General cohomology groups and motives

Let $X$ be a variety over $\mathbb{Q}$. Let $\mathcal{F}$ be a sheaf on $X$. Then we have an action of $Gal(\mathbb{Q})$ on $H_{et}^i(X,\mathcal{F})$. In certain cases we can say a lot about this action. For example if $\mathcal{F}$ is the constant sheaf $\mathbb{Q}_ p$ for some prime $p$, or the constant sheaf $\mathbb{C}$. In those cases $H_{et}^*(\ \underline{},\mathcal{F})$ is a Weil cohomology; and so we conjecture that these representations come from motives, and in particular we have the Langlands conjectures about how these representations are nice'' (i.e. automorphic).

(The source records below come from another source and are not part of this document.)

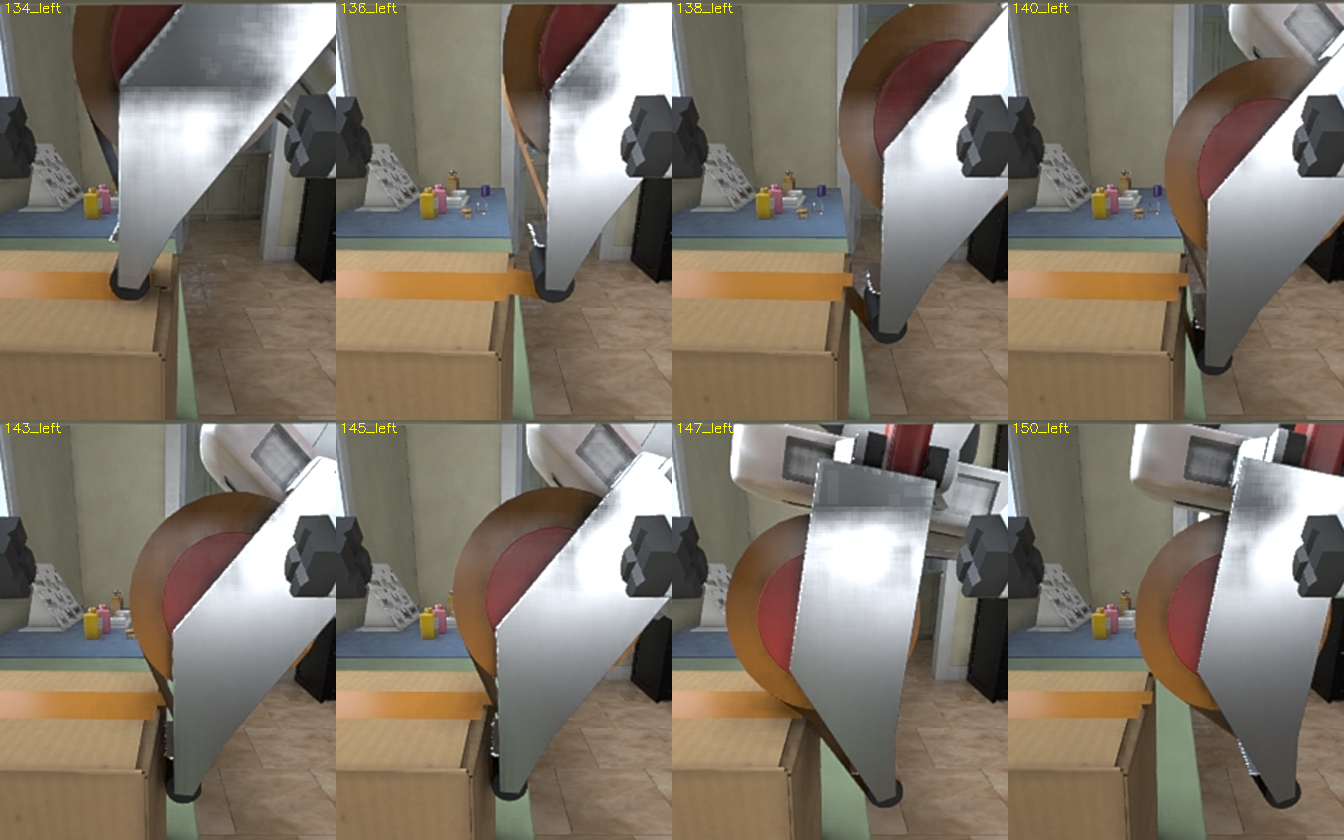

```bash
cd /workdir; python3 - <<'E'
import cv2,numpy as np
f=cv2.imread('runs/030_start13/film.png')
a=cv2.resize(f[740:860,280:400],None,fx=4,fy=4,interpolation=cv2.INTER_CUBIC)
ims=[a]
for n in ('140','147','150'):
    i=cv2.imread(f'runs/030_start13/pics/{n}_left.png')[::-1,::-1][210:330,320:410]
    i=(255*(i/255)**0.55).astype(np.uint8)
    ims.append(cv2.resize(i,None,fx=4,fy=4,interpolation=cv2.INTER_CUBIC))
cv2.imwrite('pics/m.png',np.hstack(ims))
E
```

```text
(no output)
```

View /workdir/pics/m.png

My question is: what can we say about the representation $H_{et}^i(X,\mathcal{F})$ for a general $\mathcal{F}$? What if $\mathcal{F}$ is, for example, not constant? Do we have an equivalent conjecture to the Langlands conjectures? (i.e. is there a generalization for a general $\mathcal{F}$ to the statement that $H_{et}^i(X,\mathcal{F})$ should be automorphic?)

My humility when it comes to the Langlands conjectures behooved me to put a community wiki stamp on this question on the off chance my question strikes experts as silly and/or vague.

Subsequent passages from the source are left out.